4. Mme B soutient que sa présence auprès de son époux, qui a bénéficié de certificats de résidence algérien en raison de son état de santé valables du 10 mars 2021 au 9 mars 2022 et du 31 août 2022 au 30 août 2023, est indispensable dès lors que ce dernier est atteint d’une pathologie grave et complexe. Toutefois, elle ne démontre pas, par les seuls certificats médicaux qu’elle produit, que sa présence auprès de son époux, qui est diabétique et dialysé et qui réside dans un appartement de coordination thérapeutique, serait indispensable. Par ailleurs, les décisions attaquées n’ont pas pour effet d’éclater la cellule familiale ni de la séparer de sa fille d’autant qu’il n’est ni allégué ni établi qu’elle ne pourrait pas poursuivre sa scolarité en Algérie. Dans ces conditions, eu égard à la durée et aux conditions de séjour en France de Mme B, qui se borne à faire état de la seule présence de son époux et de sa fille sur le territoire français et qui ne se prévaut d’aucune insertion particulière, les moyens tirés de la méconnaissance du droit au respect de la vie privée et familiale au sens des dispositions de l’article 8 de la convention européenne de sauvegarde des droits de l’homme et des libertés fondamentales et de la méconnaissance de l’intérêt supérieur de sa fille au sens de l’article 3-1 de la convention internationale relative aux droits de l’enfant ne peuvent qu’être écartés.

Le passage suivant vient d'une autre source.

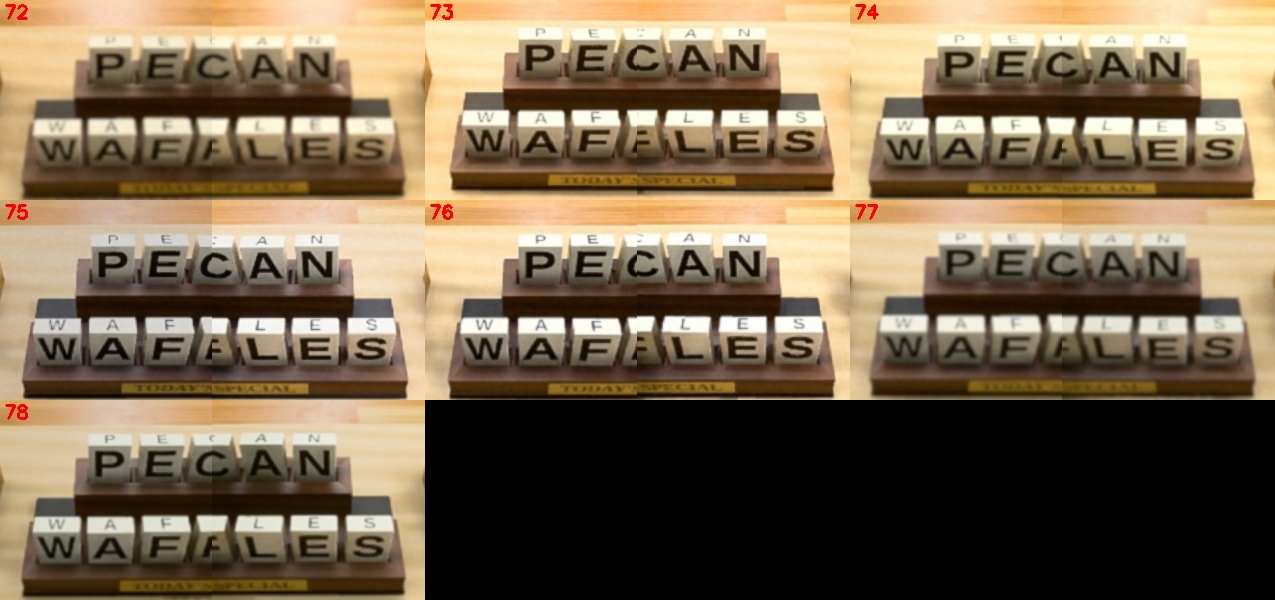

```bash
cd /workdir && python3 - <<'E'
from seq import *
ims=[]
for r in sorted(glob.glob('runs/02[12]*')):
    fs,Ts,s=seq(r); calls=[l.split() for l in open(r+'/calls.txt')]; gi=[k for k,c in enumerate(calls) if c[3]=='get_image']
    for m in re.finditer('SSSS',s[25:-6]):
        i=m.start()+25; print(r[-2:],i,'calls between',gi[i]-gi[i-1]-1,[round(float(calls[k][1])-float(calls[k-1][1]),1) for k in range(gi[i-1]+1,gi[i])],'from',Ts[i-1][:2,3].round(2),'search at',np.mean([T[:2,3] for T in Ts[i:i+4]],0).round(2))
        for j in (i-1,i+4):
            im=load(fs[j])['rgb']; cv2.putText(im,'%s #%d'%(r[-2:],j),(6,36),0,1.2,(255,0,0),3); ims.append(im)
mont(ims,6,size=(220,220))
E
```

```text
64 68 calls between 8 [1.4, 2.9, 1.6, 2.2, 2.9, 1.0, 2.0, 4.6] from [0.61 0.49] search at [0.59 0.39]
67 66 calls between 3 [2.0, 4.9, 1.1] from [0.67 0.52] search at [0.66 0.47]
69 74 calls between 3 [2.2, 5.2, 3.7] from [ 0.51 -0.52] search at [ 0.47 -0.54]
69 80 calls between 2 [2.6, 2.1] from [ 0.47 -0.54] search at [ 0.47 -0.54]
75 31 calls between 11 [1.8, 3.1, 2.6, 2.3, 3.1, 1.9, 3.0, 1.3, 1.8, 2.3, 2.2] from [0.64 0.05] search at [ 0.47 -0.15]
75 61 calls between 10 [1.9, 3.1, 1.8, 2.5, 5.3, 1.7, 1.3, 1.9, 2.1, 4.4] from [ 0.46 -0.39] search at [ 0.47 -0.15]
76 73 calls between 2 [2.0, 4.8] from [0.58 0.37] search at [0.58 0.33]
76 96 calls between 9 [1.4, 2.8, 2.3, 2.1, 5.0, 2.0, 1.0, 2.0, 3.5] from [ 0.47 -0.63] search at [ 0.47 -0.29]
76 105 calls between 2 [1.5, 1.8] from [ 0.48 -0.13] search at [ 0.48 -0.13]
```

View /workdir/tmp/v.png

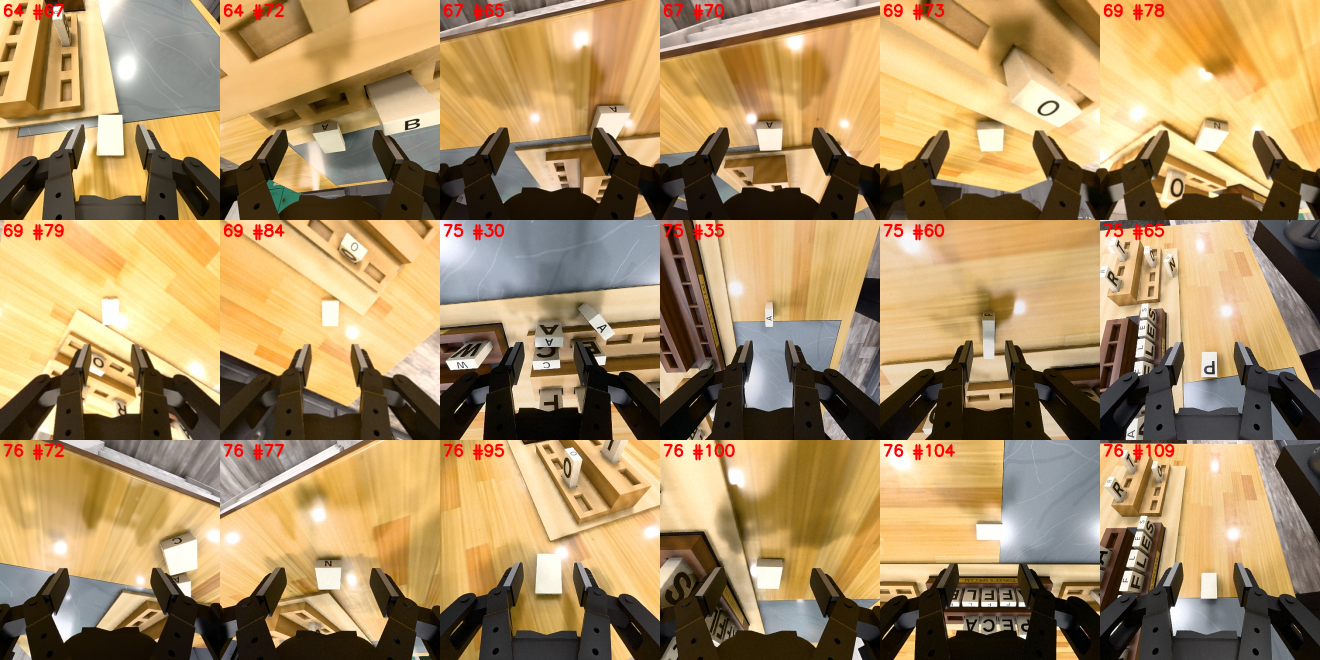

5. Il résulte de tout ce qui précède que Mme B n’est pas fondée à demander l’annulation des décisions attaquées. Par voie de conséquence, ses conclusions aux fins d’injonction et celles présentées au titre des frais liés au litige ne peuvent qu’être rejetées.
D E C I D E :
Article 1er : La requête de Mme B est rejetée.
Article 2 : Le présent jugement sera notifié à Mme A B et au préfet du Puy-de-Dôme.
Délibéré après l’audience du 3 juillet 2025, à laquelle siégeaient :
Mme Bader-Koza, présidente,
Mme Bentéjac, présidente,
M. Nivet, conseiller.
Rendu public par mise à disposition au greffe le 18 juillet 2025.
La présidente-rapporteure,
S. BADER-KOZA
La vice-présidente,
Assesseure la plus ancienne,
C. BENTÉJAC La greffière,
C. PETIT
La République mande et ordonne au préfet du Puy-de-Dôme en ce qui le concerne ou à tous commissaires de justice à ce requis en ce qui concerne les voies de droit commun contre les parties privées, de pourvoir à l’exécution de la présente décision.